Singaporeans already complaining about Hong Kong bankers in their city
Singapore’s more flexible pandemic measures have made it an obvious destination for Hong Kong bankers looking to escape the Chinese government’s zero-Covid policy. A number of expats have moved to Singapore on a temporary basis so that they can continue to visit clients and manage their teams more easily, while western banks have considered moving staff on a more permanent basis.
The chief operating officer at one international bank said It was considering relocating its industry teams to Singapore on a full-time basis.
But there’s a hitch.

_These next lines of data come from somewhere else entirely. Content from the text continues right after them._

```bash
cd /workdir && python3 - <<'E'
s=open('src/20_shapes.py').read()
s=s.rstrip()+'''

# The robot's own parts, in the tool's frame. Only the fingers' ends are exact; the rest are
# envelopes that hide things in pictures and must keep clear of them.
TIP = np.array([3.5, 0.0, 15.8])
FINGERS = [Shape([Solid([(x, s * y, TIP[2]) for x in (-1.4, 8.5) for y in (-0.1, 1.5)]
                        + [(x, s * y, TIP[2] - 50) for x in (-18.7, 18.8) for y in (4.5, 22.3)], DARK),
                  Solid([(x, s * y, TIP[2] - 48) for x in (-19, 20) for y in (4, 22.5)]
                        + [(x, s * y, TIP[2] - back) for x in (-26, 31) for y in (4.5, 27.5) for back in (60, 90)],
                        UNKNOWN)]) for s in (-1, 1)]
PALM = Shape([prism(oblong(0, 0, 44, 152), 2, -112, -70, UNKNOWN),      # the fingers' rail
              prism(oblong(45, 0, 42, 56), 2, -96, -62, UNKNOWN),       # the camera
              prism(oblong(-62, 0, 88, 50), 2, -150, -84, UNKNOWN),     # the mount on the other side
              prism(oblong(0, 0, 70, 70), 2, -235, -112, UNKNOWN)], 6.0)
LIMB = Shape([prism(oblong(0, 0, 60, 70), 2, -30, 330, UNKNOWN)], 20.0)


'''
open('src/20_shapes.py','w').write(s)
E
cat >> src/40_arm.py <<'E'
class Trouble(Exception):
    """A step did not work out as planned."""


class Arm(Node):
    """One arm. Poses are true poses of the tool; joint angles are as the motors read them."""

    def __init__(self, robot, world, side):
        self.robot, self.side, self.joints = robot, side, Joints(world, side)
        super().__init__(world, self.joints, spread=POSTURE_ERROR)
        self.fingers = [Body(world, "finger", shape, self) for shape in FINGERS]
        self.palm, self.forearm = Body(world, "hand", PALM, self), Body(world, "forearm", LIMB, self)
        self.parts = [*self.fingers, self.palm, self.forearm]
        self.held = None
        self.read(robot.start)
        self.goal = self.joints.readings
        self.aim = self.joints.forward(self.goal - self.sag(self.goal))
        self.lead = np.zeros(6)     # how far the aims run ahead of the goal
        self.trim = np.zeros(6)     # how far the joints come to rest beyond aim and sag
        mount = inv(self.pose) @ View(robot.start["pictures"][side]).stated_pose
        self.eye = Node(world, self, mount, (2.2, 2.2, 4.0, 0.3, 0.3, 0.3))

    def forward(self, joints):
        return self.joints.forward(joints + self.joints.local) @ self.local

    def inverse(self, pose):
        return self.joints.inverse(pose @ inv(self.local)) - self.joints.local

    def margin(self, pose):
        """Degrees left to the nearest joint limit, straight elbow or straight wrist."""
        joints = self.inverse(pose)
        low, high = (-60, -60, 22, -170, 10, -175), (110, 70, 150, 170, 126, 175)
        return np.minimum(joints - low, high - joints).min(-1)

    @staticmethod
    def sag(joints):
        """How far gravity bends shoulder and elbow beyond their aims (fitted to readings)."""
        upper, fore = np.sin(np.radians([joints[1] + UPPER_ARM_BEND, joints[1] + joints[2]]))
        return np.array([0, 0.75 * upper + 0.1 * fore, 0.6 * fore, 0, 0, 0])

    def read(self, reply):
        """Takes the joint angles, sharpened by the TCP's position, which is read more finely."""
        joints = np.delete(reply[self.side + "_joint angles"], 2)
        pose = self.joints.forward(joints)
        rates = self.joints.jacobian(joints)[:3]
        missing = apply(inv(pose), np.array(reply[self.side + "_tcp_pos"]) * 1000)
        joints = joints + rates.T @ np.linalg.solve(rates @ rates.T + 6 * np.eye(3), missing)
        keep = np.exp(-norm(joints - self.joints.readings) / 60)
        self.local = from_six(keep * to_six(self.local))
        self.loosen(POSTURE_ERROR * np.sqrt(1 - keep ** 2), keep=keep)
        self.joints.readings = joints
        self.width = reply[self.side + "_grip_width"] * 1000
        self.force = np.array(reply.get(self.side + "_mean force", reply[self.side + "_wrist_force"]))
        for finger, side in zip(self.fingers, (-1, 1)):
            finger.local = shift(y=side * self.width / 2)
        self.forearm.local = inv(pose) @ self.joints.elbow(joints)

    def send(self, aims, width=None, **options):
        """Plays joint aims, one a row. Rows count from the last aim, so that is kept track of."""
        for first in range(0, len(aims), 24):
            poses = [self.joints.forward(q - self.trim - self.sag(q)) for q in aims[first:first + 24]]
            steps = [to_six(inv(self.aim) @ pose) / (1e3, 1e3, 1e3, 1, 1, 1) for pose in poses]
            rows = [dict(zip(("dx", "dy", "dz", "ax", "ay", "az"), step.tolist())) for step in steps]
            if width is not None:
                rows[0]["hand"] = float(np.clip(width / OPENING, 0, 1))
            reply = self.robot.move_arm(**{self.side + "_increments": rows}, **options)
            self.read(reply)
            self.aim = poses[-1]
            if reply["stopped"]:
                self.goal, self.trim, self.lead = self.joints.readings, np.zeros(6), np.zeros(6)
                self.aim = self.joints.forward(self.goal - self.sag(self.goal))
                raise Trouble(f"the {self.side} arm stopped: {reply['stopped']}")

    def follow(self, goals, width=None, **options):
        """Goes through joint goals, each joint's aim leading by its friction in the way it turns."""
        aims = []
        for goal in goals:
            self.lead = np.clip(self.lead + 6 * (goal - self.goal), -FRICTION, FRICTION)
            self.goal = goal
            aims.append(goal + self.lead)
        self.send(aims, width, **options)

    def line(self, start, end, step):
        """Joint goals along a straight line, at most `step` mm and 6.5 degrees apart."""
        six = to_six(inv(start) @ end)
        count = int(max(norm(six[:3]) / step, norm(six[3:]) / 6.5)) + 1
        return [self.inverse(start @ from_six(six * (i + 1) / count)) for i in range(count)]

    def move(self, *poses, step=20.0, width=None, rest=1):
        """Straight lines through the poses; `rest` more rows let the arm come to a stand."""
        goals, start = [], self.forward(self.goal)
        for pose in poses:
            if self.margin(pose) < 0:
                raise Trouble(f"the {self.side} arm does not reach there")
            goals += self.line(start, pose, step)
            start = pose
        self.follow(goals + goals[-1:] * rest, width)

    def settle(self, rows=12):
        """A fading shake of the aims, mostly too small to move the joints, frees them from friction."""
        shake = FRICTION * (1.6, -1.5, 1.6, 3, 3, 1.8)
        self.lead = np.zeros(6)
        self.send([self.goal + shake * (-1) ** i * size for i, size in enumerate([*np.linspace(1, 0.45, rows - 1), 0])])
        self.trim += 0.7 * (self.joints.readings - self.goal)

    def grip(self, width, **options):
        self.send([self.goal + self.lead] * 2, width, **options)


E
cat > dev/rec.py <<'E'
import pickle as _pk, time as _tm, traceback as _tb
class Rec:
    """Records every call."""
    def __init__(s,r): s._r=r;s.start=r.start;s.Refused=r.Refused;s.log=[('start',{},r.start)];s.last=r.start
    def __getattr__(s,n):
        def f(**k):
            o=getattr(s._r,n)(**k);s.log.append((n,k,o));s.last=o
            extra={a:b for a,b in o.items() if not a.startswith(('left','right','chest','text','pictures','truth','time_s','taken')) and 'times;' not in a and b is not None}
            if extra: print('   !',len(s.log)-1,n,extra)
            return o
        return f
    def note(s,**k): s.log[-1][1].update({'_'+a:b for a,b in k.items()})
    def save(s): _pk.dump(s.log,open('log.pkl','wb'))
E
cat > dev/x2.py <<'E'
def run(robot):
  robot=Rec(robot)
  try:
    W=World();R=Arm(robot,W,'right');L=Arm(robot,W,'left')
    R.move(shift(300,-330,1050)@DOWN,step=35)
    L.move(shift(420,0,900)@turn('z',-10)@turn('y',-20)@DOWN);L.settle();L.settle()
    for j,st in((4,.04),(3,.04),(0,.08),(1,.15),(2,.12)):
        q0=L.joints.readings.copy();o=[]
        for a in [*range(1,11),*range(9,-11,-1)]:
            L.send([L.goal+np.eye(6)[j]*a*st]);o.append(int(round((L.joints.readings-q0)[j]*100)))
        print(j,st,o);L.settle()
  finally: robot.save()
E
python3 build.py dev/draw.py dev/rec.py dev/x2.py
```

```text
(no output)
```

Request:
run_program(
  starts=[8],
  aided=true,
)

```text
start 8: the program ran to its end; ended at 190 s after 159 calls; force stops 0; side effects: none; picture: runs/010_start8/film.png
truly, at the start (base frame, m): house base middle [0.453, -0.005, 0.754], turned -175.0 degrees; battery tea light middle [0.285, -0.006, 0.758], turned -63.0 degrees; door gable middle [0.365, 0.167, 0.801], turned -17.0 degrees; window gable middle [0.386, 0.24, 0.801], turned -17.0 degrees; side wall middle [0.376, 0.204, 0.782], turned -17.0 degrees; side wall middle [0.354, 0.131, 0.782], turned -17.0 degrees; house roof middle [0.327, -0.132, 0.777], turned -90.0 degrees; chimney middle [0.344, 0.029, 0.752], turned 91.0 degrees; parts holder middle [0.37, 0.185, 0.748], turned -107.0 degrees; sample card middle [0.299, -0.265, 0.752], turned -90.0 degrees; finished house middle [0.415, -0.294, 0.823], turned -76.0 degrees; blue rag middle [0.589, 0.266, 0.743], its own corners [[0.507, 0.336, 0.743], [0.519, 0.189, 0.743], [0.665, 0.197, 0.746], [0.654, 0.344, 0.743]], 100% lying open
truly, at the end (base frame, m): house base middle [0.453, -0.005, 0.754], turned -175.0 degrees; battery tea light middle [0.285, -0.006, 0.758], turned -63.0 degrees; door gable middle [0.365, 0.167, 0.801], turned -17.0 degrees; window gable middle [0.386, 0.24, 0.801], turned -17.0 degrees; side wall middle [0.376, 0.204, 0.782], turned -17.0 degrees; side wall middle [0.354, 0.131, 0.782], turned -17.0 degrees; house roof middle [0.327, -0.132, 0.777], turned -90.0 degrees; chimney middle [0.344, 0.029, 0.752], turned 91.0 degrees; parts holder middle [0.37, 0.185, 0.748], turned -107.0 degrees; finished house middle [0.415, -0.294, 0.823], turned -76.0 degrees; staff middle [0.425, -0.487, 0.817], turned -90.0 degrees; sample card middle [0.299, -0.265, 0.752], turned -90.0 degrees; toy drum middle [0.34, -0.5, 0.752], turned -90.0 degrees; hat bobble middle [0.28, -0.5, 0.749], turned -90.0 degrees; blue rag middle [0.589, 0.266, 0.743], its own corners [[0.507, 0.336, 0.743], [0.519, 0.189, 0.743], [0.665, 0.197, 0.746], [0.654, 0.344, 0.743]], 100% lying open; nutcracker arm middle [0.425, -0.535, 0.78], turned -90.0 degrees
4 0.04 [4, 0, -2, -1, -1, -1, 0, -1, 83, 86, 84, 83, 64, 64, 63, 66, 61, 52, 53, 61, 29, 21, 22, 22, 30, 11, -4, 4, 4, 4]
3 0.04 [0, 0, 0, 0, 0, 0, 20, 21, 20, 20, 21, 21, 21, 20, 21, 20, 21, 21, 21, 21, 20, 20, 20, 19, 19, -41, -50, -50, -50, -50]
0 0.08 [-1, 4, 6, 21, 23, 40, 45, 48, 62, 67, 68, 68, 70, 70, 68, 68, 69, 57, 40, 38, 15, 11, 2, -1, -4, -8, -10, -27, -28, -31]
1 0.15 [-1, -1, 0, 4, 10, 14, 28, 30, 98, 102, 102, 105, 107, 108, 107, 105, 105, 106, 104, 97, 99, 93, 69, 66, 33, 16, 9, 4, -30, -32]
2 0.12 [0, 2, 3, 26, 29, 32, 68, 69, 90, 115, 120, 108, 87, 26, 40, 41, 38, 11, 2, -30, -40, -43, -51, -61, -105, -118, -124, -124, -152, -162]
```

With a small population of 5.6m, Singapore is keen to ensure that its banking jobs are offered to locals. This year it announced new minimum salaries and a “points-based” system for approving employment passes, Singapore’s visa for higher-earning professionals. The new rules require incoming finance professionals to earn at least S$5,500 ($4,050) a month. That’s less of an issue for Hong Kong bankers, but it reflects Singaporean authorities' desire for any job to be advertised to locals first.
The head of investment banking at one western firm said: “It’s getting increasingly difficult to hire foreigners in Singapore. It’s got to be a senior person with a specific skill set otherwise you can find someone in Singapore with those qualifications.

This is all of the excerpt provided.